Las incertidumbres se dibujan cuando nos acercamos al poder que rige en ambos países, a los que serían los encargados concretos de instrumentar las metas, tan genéricas como moderadas, que se estamparon en lo que unos llaman el Acta de Copacabana y otros el Consenso de Río.
El problema es que ambos países atraviesan un momento histórico en que el agotamiento y las consecuencias destructivas de las políticas neoliberales son proclamados a los cuatro vientos, pero dista de estar claro que los gobiernos estén decididos a tomar un rumbo radicalmente distinto que el seguido por sus antecesores.

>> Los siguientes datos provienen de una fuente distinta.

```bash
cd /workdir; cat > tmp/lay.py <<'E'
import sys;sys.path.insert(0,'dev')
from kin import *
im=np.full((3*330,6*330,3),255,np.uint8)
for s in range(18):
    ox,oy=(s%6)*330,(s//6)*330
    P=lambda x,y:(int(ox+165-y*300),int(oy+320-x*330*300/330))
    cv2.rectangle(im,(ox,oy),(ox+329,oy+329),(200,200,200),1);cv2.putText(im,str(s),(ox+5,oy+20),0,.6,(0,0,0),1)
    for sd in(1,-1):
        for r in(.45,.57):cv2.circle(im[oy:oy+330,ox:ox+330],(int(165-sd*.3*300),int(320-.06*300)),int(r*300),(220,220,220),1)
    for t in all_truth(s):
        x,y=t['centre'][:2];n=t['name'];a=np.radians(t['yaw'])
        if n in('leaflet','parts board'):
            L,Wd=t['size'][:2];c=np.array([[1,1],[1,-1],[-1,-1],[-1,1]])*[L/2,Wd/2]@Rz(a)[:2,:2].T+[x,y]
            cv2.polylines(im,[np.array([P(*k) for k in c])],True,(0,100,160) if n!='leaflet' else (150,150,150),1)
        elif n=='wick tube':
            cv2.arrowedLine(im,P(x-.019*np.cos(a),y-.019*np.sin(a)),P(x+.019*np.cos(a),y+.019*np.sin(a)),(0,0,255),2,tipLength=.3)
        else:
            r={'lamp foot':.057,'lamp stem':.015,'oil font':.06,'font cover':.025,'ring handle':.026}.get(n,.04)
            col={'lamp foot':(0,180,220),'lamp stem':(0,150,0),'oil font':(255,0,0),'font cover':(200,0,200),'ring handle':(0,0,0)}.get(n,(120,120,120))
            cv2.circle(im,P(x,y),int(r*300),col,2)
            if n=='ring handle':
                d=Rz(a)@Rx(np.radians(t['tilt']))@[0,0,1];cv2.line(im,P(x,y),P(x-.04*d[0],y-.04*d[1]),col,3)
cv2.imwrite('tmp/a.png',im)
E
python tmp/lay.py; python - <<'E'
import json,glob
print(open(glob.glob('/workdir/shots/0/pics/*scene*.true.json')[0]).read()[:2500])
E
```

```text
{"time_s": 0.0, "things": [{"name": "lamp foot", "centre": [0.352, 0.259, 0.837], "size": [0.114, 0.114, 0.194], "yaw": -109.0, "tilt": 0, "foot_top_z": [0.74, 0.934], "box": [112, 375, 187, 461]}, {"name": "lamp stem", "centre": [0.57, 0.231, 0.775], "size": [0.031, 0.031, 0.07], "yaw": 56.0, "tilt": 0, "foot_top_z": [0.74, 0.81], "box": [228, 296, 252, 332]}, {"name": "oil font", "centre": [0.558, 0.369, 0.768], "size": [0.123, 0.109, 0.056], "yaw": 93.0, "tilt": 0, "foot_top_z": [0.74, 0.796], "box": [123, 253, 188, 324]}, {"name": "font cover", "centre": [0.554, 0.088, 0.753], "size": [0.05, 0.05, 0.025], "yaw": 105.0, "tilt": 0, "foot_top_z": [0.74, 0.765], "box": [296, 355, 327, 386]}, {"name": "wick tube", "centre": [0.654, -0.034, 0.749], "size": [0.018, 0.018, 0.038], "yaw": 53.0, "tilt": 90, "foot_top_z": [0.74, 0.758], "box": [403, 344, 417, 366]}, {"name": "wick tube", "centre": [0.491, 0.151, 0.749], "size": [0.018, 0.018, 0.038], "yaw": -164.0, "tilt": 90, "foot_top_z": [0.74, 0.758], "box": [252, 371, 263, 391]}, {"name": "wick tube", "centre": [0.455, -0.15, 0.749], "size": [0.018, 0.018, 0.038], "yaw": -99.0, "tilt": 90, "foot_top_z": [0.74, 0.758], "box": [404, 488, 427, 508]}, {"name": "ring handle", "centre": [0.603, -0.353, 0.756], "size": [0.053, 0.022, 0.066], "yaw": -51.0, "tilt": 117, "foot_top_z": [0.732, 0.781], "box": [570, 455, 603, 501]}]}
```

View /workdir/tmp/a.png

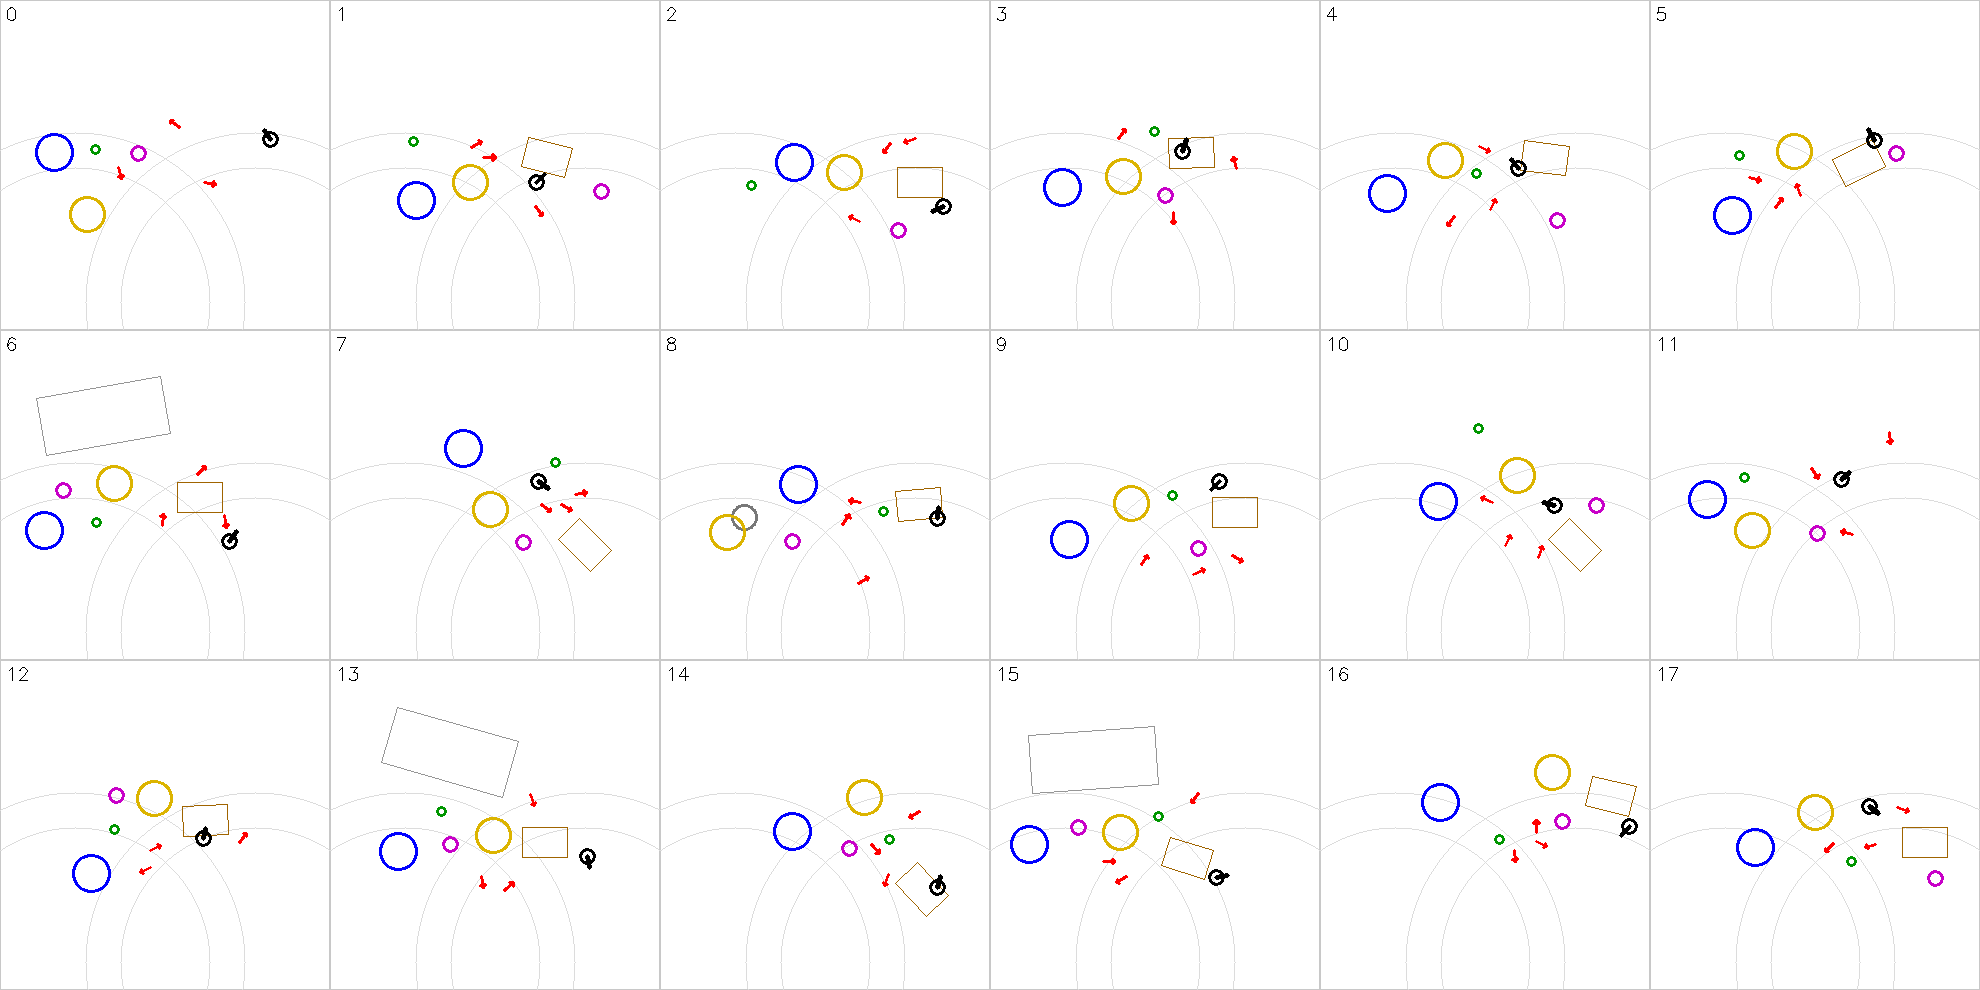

En el caso de Lula, desde el episcopado brasileño hasta su vicepresidente, pasando por ministros de su gabinete, dirigentes de su partido y hasta grandes empresarios, le reclaman un cambio de política económica, la superación de una 'ortodoxia' más orientada a lograr el beneplácito de los poderes del capitalismo mundial que al ámbito interno. El gobierno del PT, el partido que en los años 80' pareció encarnar lo más renovador y promisorio de la izquierda latinoamericana, realiza un gobierno que, más acá de discusiones más profundas, refleja su performance en el aumento de la desocupación y en ningún cambio en los índices de pobreza, y tiende a apoyarse en una tecnocracia más cercana a los grandes bancos que a cualquier otro sector social, a la que deja la dirección de los aspectos fundamentales de la política económica.
Cierta vez un amigo español me decía, sobre la España de la transición, que el problema fue que mientras Adolfo Suárez debía demostrar que no era franquista, el imperativo para Felipe González era exhibir que en realidad no era socialista. Mas allá del chiste, una comparación entre el presidente brasileño y Néstor Kirchner puede guardar alguna similitud.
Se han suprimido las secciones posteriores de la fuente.